RS 1 Bars diperkenalkan oleh Ukraina pada musim semi tahun 2025. Ini adalah senjata hibrida yang menggabungkan desain rudal jelajah dan kendaraan udara tak berawak (UAV) bertenaga jet. Dikembangkan oleh produsen swasta dalam negeri, senjata ini dioptimalkan untuk produksi massal, mampu membawa 45 hingga 90 kg bahan peledak dan mencapai jangkauan sekitar 800 km.
![]() |
Pasukan tanggap darurat di lokasi kebakaran yang terjadi di lokasi konstruksi di bawah jembatan layang di Moskow akhir pekan lalu. Foto: Anadolu . |
FP 1 Firepoint
Saat ini, FP 1 Firepoint memiliki informasi teknis yang paling banyak tersedia untuk umum. Menurut Anna Gvozdiar, Wakil Menteri Industri Strategis Ukraina, model ini telah memasuki produksi massal untuk memenuhi kebutuhan di lapangan.
Ini adalah UAV kecil bertenaga jet dengan bentuk yang mirip dengan pesawat militer mini. Untuk mengoptimalkan muatan dan jangkauan, versi saat ini telah sepenuhnya menghilangkan sistem roda pendaratan.
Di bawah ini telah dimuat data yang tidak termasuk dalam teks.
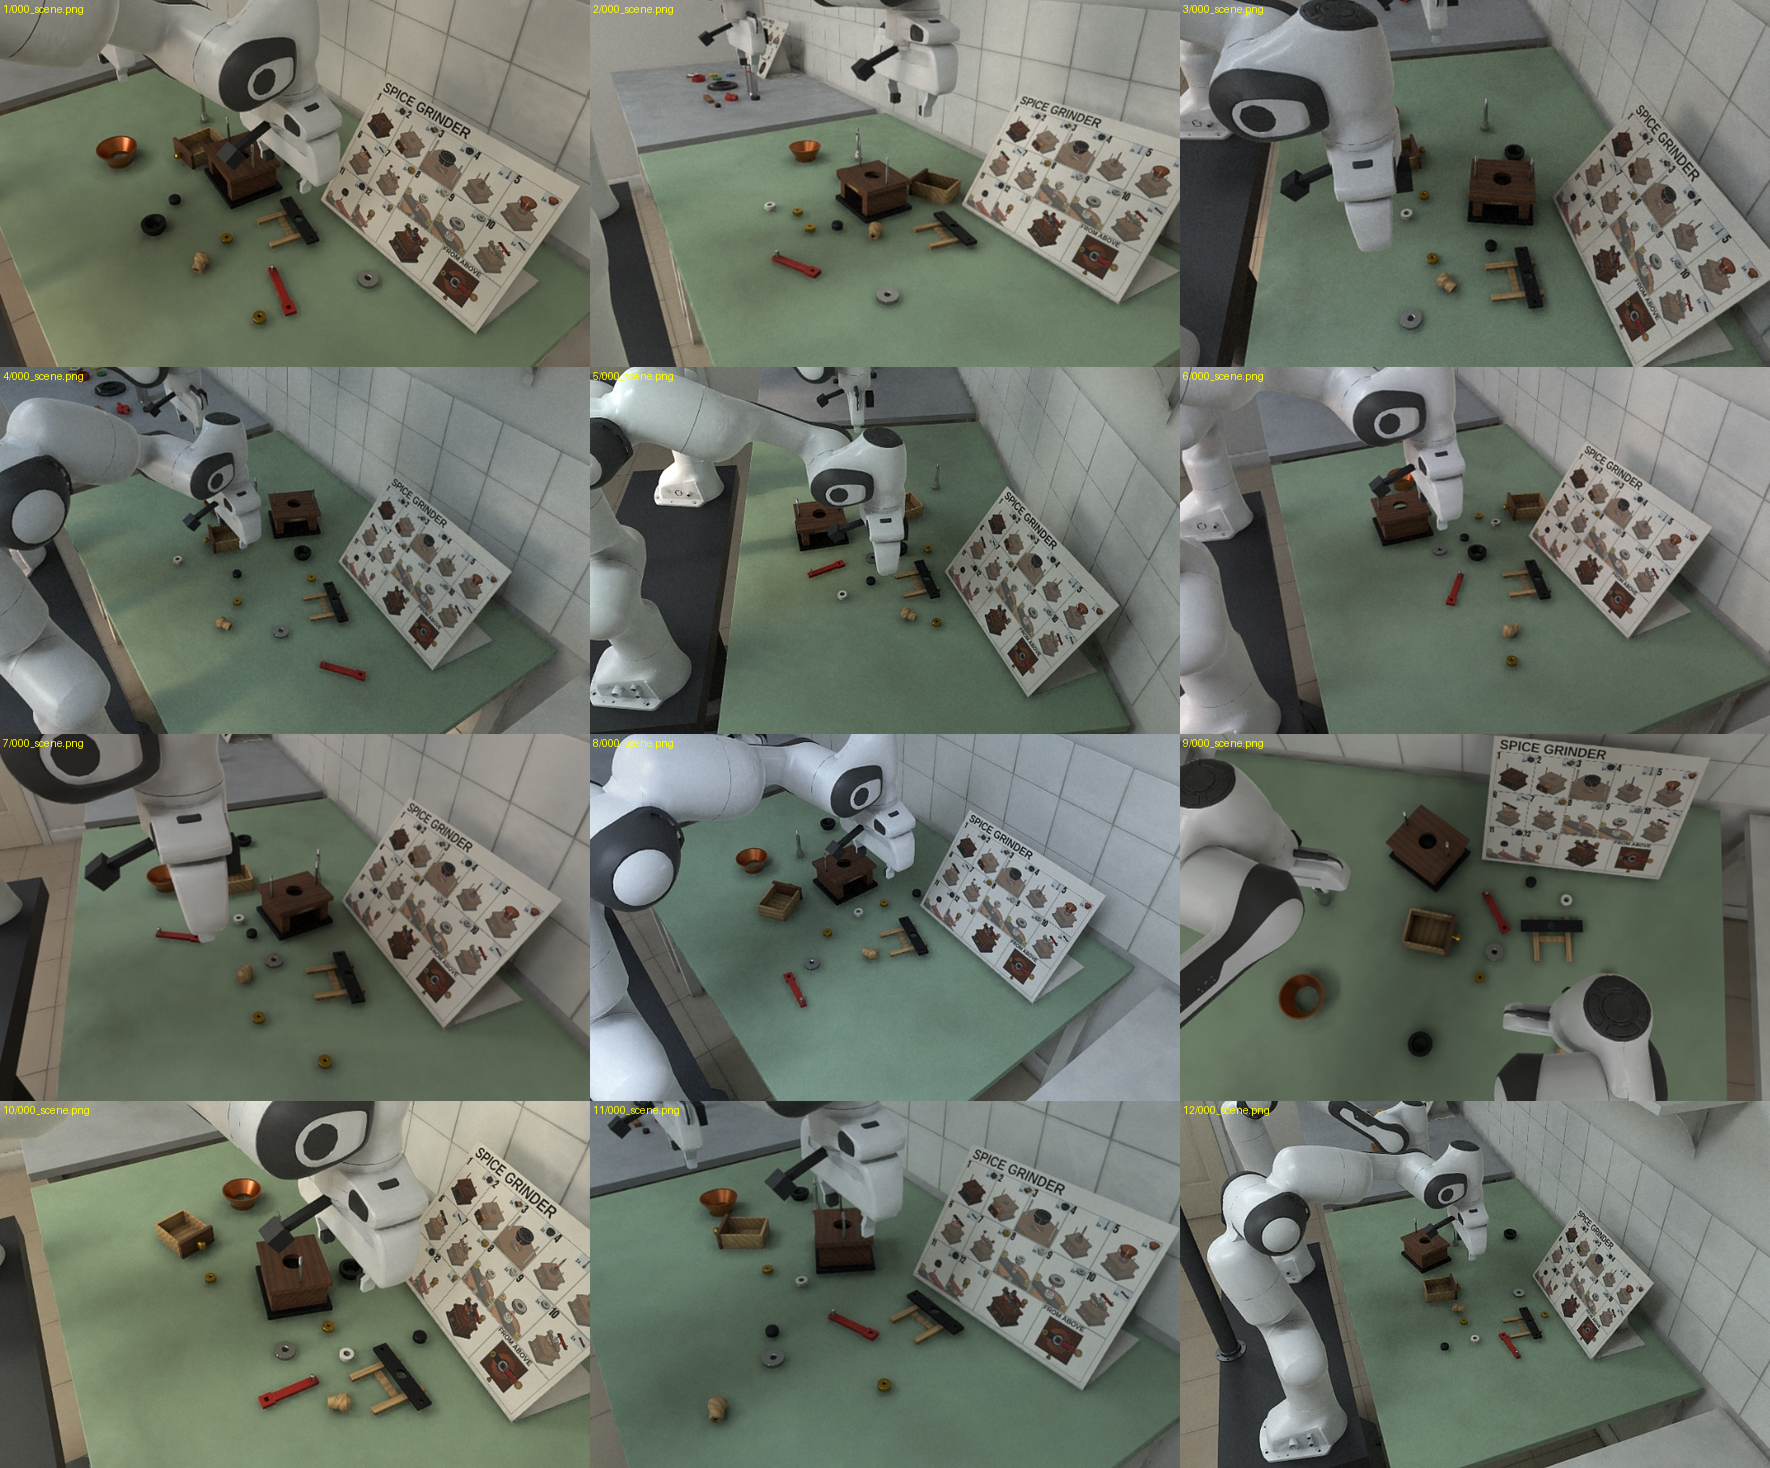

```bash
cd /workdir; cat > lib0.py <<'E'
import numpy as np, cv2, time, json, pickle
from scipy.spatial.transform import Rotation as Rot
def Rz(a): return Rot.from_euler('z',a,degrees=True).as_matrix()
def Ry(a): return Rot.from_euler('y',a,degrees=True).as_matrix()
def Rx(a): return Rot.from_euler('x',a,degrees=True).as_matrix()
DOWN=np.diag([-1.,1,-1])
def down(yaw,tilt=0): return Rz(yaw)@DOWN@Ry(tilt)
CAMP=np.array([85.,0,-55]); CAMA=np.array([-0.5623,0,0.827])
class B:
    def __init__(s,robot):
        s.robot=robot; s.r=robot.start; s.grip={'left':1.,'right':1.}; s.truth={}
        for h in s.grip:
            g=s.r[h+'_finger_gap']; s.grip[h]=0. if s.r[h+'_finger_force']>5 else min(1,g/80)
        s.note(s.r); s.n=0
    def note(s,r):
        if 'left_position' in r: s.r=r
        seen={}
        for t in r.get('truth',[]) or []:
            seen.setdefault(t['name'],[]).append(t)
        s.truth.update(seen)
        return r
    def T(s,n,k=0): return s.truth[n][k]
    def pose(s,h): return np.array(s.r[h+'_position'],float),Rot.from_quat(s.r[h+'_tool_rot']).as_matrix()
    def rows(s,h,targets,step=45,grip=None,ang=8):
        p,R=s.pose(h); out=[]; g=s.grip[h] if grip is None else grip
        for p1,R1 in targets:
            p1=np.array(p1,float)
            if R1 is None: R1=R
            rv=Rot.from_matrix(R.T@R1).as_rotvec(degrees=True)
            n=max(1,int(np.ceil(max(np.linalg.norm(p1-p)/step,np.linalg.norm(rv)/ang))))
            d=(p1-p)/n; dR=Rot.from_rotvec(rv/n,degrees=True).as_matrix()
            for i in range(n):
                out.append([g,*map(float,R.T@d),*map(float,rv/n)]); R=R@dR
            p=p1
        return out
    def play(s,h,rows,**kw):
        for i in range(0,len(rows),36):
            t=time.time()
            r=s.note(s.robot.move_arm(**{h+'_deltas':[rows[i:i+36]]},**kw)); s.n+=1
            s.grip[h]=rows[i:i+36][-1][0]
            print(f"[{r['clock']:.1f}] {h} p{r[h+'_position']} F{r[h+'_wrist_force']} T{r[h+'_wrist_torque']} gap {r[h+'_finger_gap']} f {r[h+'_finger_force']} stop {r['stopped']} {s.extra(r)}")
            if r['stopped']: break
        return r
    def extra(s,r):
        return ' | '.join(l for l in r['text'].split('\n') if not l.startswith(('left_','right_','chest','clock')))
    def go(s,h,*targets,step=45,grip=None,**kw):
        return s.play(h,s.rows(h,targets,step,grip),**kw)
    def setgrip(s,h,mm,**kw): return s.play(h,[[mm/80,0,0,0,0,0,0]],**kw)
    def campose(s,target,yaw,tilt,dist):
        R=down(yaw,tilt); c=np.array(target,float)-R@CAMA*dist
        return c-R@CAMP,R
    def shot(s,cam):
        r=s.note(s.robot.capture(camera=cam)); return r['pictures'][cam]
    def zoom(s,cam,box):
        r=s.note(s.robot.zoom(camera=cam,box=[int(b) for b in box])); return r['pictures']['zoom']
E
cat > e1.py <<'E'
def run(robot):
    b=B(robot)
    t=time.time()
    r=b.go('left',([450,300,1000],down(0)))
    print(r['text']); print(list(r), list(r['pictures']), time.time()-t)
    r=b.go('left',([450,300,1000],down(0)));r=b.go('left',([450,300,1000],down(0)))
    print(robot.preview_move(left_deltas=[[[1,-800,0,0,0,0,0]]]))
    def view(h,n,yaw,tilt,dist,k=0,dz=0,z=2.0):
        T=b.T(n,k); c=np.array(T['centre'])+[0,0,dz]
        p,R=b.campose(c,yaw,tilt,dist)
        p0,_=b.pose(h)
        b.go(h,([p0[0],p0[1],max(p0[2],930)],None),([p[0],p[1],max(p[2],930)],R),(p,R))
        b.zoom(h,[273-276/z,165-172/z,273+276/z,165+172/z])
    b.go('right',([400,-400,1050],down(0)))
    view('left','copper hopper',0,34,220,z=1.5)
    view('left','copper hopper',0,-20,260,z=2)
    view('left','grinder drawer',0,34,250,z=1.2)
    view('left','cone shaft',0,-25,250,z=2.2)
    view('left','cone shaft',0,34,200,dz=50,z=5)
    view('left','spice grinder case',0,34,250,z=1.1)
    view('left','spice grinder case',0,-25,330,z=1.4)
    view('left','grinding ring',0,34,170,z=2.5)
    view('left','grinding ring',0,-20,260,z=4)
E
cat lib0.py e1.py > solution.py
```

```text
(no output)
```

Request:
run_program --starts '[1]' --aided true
Perangkat ini diluncurkan langsung dari platform rel menggunakan pendorong roket tanpa memerlukan landasan pacu, dan berfungsi untuk misi serangan satu arah.
Setiap rudal FP-1 diperkirakan memiliki biaya produksi sekitar $50.000 , jangkauan hingga 1.600 km, dan dapat membawa hulu ledak dengan berat hingga 120 kg. Sistem senjata ini, yang dikembangkan oleh perusahaan patungan Ukraina-Ceko UAC bekerja sama dengan DeViRo, telah menunjukkan efektivitas tempur yang terbukti dalam operasi lapangan, termasuk serangan terhadap pangkalan udara Marinovka, yang merusak beberapa pesawat tempur-pembom Su-34 musuh.
![]() |
Pesawat nirawak jarak jauh FP-1 Ukraina pada Mei 2025. Foto: Mezha Media. |
Menurut penulis Forbes , David Ax, FP-1 diproduksi oleh perusahaan Ukraina-Ceko, UAC. Unit ini berafiliasi dengan perusahaan Ukraina DeViRo, yang mengkhususkan diri dalam pengembangan drone militer. Versi FP-1 saat ini dikatakan memiliki jangkauan terbang dan kapasitas muatan yang lebih baik dengan menghilangkan roda pendaratan, menggunakan mekanisme peluncur rudal, dan hanya melakukan misi satu arah, tidak kembali setelah menyerang target.